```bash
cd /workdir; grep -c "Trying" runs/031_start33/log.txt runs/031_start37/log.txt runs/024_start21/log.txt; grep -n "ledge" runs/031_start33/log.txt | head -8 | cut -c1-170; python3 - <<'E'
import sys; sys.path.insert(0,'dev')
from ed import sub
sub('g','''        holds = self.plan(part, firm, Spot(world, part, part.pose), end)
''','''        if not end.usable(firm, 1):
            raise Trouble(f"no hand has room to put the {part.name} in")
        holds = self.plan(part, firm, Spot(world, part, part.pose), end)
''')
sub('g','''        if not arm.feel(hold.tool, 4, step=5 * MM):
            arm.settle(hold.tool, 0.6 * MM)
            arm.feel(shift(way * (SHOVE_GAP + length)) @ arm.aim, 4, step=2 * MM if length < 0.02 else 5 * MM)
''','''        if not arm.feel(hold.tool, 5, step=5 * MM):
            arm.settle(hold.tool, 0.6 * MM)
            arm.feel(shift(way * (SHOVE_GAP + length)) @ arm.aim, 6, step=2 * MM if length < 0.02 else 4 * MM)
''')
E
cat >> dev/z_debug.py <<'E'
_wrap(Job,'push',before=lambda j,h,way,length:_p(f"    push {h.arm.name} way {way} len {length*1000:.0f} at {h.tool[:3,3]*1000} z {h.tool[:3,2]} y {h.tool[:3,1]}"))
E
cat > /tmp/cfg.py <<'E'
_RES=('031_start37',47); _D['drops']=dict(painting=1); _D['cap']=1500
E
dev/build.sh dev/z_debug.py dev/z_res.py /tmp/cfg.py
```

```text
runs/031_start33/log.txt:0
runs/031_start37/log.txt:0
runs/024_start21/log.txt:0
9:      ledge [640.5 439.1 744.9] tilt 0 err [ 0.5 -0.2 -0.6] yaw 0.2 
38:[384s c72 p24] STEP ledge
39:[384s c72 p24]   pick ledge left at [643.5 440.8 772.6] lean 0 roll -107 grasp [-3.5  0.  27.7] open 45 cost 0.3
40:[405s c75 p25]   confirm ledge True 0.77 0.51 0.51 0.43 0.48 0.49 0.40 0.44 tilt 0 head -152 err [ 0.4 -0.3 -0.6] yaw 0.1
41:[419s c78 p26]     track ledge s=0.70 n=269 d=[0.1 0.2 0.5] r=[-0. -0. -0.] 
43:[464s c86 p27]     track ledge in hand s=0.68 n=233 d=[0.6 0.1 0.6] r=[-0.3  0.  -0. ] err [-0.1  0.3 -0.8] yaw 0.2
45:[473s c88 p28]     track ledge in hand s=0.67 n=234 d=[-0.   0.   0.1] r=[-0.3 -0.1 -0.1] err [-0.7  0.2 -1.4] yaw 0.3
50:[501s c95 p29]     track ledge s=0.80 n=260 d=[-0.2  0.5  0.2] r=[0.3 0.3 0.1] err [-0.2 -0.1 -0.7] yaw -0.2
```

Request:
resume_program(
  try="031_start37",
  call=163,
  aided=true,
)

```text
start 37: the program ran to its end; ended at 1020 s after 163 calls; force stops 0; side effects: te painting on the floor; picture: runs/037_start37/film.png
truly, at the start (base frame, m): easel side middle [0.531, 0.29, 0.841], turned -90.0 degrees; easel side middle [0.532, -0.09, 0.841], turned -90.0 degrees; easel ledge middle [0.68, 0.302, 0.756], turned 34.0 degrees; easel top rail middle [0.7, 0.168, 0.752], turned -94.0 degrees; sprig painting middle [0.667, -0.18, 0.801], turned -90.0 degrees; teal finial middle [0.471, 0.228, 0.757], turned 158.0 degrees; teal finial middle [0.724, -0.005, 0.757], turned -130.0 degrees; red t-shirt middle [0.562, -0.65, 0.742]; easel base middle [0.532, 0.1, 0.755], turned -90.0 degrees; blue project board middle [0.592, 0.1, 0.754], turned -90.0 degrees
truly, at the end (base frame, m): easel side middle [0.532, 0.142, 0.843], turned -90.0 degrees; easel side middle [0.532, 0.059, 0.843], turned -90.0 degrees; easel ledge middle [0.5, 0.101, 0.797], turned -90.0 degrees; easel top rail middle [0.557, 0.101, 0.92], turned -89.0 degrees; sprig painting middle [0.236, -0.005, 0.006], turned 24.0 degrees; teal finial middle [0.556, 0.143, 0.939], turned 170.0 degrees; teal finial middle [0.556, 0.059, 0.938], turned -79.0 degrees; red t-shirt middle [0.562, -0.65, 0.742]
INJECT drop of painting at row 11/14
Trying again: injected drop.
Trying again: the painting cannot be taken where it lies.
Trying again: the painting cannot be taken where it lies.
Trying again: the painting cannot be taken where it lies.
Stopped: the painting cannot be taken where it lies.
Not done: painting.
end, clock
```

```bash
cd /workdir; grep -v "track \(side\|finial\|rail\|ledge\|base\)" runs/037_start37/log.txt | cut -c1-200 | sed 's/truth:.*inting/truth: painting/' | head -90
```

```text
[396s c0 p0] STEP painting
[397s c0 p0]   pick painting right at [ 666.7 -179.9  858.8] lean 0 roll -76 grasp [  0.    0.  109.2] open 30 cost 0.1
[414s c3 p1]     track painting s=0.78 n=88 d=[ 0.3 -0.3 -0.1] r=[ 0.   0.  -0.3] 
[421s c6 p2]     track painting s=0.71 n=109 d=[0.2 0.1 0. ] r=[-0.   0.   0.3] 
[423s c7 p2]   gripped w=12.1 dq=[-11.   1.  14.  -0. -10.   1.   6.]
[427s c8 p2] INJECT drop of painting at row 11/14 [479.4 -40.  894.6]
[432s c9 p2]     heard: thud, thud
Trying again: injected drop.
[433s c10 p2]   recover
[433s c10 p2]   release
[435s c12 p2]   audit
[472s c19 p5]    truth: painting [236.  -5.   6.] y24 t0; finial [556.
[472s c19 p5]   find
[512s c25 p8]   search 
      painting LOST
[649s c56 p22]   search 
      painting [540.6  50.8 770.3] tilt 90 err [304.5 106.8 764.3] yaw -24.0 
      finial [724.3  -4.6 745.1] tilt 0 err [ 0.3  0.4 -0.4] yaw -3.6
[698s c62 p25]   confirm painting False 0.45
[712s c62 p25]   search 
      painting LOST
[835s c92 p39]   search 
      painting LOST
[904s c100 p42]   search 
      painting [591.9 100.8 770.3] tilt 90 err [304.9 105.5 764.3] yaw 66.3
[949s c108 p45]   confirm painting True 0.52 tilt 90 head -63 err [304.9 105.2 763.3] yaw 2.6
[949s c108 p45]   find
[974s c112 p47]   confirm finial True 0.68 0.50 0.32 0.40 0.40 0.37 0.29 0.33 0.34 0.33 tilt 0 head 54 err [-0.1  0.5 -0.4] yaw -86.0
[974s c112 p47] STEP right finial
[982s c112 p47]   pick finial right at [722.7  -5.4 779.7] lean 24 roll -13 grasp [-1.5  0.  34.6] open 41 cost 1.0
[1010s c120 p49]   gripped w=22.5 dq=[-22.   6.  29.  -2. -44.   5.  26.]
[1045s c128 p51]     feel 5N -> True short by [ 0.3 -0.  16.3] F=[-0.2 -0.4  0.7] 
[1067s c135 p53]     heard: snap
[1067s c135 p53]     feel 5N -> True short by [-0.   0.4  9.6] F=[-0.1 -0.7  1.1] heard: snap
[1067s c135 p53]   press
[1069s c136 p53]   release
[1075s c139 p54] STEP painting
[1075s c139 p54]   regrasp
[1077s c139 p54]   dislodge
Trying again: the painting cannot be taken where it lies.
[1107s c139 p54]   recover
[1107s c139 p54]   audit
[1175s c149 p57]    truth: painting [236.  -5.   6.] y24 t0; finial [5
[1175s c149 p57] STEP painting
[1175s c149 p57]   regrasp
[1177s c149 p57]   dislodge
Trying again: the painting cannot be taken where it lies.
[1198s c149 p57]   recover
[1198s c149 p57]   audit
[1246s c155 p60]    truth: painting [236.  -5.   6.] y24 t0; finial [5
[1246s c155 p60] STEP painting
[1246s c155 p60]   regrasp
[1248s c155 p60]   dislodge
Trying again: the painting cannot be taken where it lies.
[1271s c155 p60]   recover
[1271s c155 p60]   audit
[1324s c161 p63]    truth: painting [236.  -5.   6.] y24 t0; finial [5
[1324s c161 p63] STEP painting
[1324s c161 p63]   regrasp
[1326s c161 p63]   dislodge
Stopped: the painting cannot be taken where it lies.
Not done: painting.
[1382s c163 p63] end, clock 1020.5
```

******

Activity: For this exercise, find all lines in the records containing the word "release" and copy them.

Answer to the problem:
[433s c10 p2]   release
[1069s c136 p53]   release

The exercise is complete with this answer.